Telif ödensin diye oluşturulan içerik programlarının ise, ihtiyaç duyulduğu için oluşturulan içeriklerin bel kemiği olduğu programlara dönüşmesi gerekiyor
Muhabir okunma sayılarından sorumlu mudur?
Gelelim bir başka önemli hususa. Muhabir okunma sayılarından sorumlu mudur? Yıllardır profesyonel ve gönüllü olarak yayıncılık yapıyor, yayıncıları destekliyor ya da akademik çalışmalarım kapsamında yayıncıları inceliyorum. Nadiren “kaç okundu” sorusunu soran muhabirle karşılaştım. Hatta bu soruyu duyduğum az sayıdaki arkadaşlarım da politik yayıncılık yaptığım dönemde gönüllü içerik üreten arkadaşlardı. Onlar “etkinin” peşindelerdi.
Günümüzde ise etki “editöre bırakılmış bir sorumluluk”. Yazar ya da muhabir, işini tamamlayıp bir sonraki telifin peşine koşarken, hedefler, sayılar umurunda olmayan bir hâlde geleceğe ilerliyor. Yazıyı paylaşıp paylaşmama konusunda bile keyfi davranabiliyor. Çoğu zaman onun için bir RT bir repost yetiyor. Yazıyı tanıtma konusunda ek bir çaba sarf etmiyor. Yazıya nadiren de olsa gelen yoruma bile yanıt verme zahmetine girişmiyor. Yazarın ve muhabirin “muzafferliği”, Türkiye’nin ifade özgürlüğü ortamının derinleştirdiği bir mesleki etik probleminden beslenerek, editörün sırtına içeriğin başarısının tüm yükünü yükleyip, tek bir dönüt verirse parçalayacağını düşündüğü egonun ve hayır demenin zorluğunun editörü başarısız hâle getirdiği bir ortam yaratıyor.

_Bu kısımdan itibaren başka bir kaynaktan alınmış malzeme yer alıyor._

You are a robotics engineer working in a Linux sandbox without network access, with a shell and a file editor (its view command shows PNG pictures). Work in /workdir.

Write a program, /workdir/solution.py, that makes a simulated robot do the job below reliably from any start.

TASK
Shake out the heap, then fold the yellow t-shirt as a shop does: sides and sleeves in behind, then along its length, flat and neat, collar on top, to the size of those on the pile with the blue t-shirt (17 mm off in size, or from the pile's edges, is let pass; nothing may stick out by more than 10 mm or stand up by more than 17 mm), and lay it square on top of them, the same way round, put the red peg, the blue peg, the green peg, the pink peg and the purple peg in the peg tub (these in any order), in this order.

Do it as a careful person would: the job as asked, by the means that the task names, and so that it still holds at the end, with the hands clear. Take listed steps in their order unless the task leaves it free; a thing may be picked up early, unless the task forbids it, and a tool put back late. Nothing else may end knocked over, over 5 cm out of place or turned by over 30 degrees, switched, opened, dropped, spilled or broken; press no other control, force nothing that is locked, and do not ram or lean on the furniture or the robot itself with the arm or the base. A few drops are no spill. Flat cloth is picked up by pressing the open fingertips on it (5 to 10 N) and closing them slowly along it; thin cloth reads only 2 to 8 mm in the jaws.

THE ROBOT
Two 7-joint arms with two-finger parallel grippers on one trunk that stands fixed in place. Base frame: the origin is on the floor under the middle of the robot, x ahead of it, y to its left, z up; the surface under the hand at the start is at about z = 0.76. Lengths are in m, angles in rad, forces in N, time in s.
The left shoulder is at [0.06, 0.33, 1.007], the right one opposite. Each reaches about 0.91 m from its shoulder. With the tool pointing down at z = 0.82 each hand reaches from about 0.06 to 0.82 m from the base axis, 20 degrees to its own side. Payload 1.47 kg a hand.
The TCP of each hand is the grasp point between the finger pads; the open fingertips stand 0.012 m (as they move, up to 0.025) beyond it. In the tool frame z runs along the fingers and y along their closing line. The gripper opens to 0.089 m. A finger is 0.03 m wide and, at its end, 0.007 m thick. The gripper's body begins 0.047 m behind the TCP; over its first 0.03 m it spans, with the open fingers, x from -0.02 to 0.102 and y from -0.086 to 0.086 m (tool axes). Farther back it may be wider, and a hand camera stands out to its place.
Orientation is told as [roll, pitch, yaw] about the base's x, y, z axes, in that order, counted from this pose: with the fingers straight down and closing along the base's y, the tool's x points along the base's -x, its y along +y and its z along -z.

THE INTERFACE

Burada dengeyi yaratmak kurumsal aktörlerin seçiciliklerinden, stil rehberlerinden, editöryal ajandalardan ve finansal olarak dengeli yayınların sayısının artmasından geçiyor. Telif ödensin diye oluşturulan içerik programlarının ise, ihtiyaç duyulduğu için oluşturulan içeriklerin bel kemiği olduğu programlara dönüşmesi gerekiyor. Aksi hâlde bu “dengesizliğin” editörün sürekli kaybedeni muhabirin de kısa vadeli kazananı olacağı bir durum olarak hayatımızda kalmasının önünde bir engel görünmüyor.